The demon waved his hand at Xander, who was showing signs of being pretty alert by this time. "Him."

"No," Xander protested, "We just *call* it our baby. I had nothing to do with it. Trust me, I would have remembered."

"Ah, but you did. In fact, you're affectionately known now by TPTB as 'the guy who screws up prophecies.' The child was to be born of the Slayer and the life-power of a god. Glory, to be exact. But you threw yourself into the mix, and the child now has your genetics, too. She'll still be a Slayer – probably an invincible one, with the whole god-power thing in the deal. But she won't be the Finality. She might be the one to carry it, but that would still be a long way off, and I'm not gonna worry about it now. I'd suggest you two don't, either. You're gonna have enough to do – soon." He looked at his watch. "REAL soon."

Another contraction seized my body, bringing tears to my eyes. So much for the Braxton-Hix theory. "Can I drive you to the hospital?" the demon asked us. "As long as that damn truck isn't stick-shift."

Xander had that stunned look on his face again. "She really IS my baby," he was muttering. "Poor kid probably *does* have my nose." I fished the keys out of his pocket and tossed them to Whistler. "Rolla Medical Center," I said, helping the father of my baby to his feet. "Mine," he grinned, patting my belly.

~**~

Well, Xander and I make beautiful babies together. Now that her skin isn't so red and that funny shape her head had at first seems to be flattening out, she's perfectly gorgeous. He bought a disposable camera and has been running around here like a Japanese tourist, snapping pictures constantly. Actually, I think he must have bought a couple of those cameras. I'm pretty sure he's already used up all the pictures on the one I threatened to destroy in the delivery room, so this has to be a new one. I do kinda wish I had a shot of the color green he turned right after I delivered the placenta, though.

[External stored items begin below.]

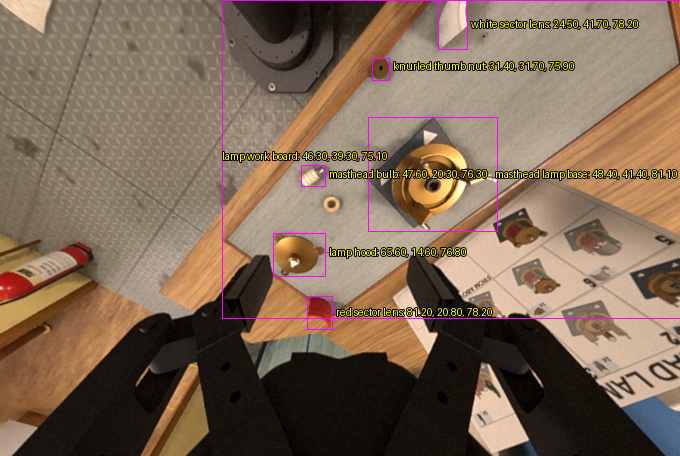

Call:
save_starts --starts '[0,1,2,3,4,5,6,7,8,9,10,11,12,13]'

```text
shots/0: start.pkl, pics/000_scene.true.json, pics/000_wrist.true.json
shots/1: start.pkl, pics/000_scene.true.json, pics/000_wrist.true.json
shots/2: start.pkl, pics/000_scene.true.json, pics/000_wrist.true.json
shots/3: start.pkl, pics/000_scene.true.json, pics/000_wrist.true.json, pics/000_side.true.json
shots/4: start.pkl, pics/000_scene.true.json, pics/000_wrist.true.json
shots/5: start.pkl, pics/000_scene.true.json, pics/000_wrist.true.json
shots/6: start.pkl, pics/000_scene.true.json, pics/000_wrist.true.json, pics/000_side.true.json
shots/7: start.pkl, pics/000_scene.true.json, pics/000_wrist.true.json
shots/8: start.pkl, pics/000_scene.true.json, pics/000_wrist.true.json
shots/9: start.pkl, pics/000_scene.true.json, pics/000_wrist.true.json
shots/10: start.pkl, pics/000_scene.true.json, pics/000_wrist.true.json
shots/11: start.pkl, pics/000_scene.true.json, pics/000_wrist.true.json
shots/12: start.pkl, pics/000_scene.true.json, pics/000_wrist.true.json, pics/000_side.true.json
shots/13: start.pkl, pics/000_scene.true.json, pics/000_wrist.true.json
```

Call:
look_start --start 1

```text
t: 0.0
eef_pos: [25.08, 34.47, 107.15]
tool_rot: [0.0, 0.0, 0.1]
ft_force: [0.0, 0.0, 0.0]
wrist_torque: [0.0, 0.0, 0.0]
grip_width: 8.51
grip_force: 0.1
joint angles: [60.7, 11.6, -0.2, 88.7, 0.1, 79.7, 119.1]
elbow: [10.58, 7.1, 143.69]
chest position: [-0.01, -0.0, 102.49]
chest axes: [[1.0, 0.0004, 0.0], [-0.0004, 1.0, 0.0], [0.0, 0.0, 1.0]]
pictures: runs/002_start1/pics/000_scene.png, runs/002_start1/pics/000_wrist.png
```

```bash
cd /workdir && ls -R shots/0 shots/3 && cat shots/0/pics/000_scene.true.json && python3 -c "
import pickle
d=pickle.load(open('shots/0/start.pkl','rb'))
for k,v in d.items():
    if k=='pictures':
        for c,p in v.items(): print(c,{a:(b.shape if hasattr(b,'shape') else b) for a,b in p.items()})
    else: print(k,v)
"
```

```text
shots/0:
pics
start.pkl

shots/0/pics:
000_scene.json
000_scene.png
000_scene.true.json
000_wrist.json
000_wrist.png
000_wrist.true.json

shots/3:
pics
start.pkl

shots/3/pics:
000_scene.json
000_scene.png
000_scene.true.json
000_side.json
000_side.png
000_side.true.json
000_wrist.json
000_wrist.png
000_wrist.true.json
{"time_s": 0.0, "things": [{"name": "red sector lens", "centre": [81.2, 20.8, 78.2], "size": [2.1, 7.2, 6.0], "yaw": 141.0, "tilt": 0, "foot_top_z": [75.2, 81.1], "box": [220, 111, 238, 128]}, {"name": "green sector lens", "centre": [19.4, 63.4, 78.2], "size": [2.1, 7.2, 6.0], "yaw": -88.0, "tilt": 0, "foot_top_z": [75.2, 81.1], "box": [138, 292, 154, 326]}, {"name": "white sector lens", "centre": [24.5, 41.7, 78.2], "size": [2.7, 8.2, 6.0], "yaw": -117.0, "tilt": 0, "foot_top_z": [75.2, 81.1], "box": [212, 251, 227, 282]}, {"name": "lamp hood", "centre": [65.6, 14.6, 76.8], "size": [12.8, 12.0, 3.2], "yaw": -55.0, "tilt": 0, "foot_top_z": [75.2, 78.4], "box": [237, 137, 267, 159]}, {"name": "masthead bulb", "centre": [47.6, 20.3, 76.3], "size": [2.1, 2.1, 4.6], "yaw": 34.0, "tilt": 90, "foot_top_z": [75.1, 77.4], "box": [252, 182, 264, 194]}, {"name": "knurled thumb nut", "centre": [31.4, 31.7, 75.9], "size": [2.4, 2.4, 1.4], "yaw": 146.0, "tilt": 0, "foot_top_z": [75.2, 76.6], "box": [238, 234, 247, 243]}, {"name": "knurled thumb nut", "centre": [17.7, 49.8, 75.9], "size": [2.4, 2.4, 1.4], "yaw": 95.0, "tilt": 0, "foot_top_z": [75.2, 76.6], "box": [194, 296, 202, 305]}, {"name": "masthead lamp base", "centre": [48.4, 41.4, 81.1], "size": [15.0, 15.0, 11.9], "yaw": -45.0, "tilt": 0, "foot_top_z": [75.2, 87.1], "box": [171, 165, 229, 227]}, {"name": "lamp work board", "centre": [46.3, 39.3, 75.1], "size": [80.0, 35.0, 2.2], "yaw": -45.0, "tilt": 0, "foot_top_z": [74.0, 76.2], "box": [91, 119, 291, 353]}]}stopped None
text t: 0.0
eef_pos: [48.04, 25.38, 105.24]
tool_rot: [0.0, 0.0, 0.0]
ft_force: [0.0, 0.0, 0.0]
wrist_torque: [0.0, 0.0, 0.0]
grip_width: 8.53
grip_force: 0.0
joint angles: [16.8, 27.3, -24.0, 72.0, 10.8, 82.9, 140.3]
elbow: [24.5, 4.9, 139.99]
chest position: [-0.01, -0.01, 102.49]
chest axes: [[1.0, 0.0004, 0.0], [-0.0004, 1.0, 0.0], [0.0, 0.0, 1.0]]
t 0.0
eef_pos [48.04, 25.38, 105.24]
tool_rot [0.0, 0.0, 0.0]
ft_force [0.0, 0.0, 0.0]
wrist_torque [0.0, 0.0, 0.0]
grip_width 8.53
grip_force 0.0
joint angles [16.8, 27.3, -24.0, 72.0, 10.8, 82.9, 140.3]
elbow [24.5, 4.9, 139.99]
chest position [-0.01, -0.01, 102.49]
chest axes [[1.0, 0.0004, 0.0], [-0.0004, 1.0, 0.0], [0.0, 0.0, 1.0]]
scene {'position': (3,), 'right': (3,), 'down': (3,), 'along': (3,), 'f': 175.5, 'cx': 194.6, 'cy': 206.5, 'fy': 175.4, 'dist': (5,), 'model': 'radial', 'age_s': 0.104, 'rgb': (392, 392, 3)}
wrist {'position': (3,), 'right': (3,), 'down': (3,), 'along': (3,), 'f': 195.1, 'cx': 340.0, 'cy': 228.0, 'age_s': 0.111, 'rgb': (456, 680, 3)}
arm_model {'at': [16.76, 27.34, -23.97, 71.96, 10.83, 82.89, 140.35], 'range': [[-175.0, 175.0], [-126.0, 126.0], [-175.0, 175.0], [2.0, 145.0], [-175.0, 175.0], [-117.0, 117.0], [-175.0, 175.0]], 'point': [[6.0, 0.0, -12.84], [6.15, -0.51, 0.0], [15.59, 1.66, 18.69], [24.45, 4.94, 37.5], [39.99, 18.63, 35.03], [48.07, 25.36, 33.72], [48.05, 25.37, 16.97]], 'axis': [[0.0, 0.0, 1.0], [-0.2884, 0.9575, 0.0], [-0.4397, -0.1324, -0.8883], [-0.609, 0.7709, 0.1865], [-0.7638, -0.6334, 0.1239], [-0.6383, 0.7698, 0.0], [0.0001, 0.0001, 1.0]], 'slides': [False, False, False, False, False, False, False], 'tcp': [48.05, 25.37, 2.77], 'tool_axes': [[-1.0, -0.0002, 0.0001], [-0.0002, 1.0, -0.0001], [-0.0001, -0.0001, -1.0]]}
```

Next time, I plan to take drugs. Lots of them. Natural childbirth is highly overrated. Although I was glad I wasn't asleep when they put her into my arms for the first time. Her little eyes were all scrunched closed from the bright lights, and both Xand and I were amazed at those tiny little fingers. I can tell he's in love already. I'm just tired. Oh, and I'm in love, too. I'm just too tired to do much about it.

Emily Elaine Harper. Eight pounds, 6 ounces. Twenty-one inches long. The most perfect baby ever. We'll have to name the next one after Willow. Unless of course it's a boy. Willow's a funny name for a boy. But once we get home, Willow will love her no matter what her name is, and I wanted to remember both of those women, Emily and Elaine. I don't want to forget my life here. Ever.

We've already decided there will be a next one. Maybe a couple more. And I've promised Xander he'll have a more active role in the conception next time, too. He didn't seem to object to that. The labor nurse was laughing at us, talking about the next one in the delivery room. She said most women are swearing he'll never touch her again. I couldn't very well say he hadn't really touched me *yet*, now could I?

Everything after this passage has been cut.